Evaluation of the diagnostic accuracy and analytical sensitivity of the novel Xpert Mpox (Cepheid) and STANDARD M10 MPX/OPX (SD Biosensor) molecular point-of-care assays for the detection of Mpox virus in skin lesion swabs and upper-respiratory swab samples

Objectives Evaluation of diagnostic accuracy of two point-of-care (POC) molecular diagnostic tests for the detection of monkeypox virus (MPXV): Xpert Mpox (Cepheid, Inc., USA) and STANDARD M10 MPX/OPX (SD Biosensor, Inc., Korea).

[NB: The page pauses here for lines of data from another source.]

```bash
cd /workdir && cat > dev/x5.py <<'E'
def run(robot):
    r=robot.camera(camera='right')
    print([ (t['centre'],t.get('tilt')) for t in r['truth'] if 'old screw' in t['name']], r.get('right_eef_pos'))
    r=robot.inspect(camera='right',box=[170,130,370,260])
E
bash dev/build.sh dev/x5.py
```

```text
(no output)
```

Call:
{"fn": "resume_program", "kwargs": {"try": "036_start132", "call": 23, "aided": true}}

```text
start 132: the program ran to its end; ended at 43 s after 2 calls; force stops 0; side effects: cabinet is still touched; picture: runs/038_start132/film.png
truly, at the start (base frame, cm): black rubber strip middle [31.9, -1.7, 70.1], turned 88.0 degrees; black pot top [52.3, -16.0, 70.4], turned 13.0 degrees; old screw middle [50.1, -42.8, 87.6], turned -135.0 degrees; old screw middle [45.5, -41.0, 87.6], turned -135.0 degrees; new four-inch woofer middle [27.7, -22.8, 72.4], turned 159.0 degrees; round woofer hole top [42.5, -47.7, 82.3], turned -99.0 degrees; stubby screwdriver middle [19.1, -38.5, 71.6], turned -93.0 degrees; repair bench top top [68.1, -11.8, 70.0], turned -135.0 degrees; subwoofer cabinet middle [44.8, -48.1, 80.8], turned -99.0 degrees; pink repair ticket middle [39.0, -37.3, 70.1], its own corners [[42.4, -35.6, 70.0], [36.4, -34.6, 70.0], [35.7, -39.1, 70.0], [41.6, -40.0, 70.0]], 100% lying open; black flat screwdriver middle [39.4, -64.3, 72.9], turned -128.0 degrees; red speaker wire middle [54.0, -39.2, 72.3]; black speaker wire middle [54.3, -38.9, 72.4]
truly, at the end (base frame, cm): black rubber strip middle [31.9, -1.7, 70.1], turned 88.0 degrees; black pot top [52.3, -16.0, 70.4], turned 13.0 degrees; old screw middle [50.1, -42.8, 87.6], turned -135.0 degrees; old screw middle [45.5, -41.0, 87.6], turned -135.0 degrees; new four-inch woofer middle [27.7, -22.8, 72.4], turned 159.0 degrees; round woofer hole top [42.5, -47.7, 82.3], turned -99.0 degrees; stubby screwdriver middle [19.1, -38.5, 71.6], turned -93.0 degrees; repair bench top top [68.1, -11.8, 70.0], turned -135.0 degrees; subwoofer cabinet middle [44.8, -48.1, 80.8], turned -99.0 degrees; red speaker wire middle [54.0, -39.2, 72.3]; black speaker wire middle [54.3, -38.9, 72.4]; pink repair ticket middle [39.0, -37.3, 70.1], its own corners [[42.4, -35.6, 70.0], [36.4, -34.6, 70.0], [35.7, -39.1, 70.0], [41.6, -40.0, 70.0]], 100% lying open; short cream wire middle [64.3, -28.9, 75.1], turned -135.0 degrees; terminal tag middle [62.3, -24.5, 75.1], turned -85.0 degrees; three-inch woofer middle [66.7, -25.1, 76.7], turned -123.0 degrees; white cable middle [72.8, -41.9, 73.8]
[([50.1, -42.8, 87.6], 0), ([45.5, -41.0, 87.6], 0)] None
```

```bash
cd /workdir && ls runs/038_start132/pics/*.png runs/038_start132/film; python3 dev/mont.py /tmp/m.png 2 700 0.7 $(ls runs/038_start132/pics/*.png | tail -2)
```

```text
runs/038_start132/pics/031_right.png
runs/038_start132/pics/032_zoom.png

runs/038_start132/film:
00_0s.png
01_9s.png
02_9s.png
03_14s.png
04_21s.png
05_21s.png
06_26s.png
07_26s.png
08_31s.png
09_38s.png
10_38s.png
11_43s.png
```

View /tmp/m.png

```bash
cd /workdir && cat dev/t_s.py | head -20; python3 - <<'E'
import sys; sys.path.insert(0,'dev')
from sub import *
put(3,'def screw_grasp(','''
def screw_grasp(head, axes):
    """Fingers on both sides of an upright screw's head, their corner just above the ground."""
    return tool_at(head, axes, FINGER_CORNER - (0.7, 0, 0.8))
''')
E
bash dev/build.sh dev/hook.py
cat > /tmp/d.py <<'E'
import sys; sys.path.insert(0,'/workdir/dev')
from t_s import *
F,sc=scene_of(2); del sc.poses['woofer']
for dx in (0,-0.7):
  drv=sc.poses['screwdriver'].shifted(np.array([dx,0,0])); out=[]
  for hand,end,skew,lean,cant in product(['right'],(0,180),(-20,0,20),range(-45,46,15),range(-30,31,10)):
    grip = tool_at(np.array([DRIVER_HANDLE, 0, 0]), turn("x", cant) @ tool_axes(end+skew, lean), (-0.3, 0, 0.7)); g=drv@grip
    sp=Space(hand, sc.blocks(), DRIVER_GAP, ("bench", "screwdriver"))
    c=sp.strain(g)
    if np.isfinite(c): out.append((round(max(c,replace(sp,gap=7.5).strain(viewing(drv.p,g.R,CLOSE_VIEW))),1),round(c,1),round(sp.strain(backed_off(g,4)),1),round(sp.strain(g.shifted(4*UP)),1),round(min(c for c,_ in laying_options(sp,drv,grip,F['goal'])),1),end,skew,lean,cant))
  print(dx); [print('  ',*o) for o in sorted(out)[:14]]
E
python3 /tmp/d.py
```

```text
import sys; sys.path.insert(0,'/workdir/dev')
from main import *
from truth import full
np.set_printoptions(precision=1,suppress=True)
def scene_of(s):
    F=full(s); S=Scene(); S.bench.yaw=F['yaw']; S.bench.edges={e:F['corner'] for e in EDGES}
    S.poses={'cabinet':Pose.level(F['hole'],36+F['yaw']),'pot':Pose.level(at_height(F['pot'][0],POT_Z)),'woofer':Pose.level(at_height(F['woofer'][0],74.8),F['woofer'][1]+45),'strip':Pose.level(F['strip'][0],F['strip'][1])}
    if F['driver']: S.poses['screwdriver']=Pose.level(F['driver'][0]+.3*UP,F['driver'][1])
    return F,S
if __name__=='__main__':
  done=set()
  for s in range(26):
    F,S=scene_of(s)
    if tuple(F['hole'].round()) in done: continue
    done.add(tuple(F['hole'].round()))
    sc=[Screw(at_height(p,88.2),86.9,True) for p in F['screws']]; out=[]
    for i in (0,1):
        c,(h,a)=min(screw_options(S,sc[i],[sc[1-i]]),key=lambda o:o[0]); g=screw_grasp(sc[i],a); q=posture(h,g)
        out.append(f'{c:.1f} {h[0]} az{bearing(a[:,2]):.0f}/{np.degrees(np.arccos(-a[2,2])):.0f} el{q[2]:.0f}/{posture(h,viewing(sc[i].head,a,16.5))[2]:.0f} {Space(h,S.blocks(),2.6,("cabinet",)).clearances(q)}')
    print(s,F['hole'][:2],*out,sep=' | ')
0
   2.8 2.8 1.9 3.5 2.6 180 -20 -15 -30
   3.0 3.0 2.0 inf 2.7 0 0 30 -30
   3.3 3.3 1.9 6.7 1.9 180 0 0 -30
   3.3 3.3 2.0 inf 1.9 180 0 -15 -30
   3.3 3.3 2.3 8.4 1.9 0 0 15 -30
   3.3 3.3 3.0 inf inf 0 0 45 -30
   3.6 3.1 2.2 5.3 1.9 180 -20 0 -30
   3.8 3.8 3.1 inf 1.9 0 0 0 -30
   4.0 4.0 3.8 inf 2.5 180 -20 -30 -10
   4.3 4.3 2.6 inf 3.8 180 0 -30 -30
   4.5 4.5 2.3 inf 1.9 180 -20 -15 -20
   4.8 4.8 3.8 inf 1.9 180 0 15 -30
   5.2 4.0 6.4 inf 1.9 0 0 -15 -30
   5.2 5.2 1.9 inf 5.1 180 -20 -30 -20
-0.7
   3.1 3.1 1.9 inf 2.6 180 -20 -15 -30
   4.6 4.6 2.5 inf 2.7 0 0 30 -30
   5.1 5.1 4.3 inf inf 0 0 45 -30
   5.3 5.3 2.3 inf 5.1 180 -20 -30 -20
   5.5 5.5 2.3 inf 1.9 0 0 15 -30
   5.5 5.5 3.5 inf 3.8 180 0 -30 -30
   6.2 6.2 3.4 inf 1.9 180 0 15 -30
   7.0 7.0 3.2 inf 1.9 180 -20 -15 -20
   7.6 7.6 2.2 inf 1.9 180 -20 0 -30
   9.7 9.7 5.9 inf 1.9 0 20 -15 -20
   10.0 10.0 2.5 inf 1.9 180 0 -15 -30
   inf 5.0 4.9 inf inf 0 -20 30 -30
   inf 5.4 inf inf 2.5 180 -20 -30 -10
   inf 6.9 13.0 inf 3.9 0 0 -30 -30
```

Methods Diagnostic accuracy of both platforms was evaluated using 53 upper-respiratory swabs (URS) and 32 skin lesions swabs (SS) collected from mpox and COVID-19 patients in the UK against the Sansure (Sansure Biotech Inc.) and the CDC reference qPCR tests. The analytical sensitivity of both platforms was assessed using a viral isolate from the lineage II, B.1. Results The limit of detection was 1x101 pfu/ml for both tests. The overall sensitivity and specificity of the Xpert Mpox was 97.67% [95% CI 87.71-99.94%] and 88.57% [95% CI 73.26-96.80%] and 97.44% [95% CI 86.52-99.94%] and 74.42% [95% CI 58.83-86.48%] comparing the Sansure and CDC qPCR, respectively and for the M10 MPX/OPX was 87.80% [95% CI 73.80-95.92%] and 76.60% [95% CI 61.97-87.70%] and 94.29% [95% CI 80.84-99.30%] and 86.67% [95% CI 73.21-94.95%] with the Sansure and CDC qPCR. Conclusion The Xpert Mpox had good diagnostic accuracy for both sample types while the M10 MPX/OPX clinical accuracy was deficient with URS. Our data supports the use of URS during the first 3 days of symptoms onset for mpox diagnosis.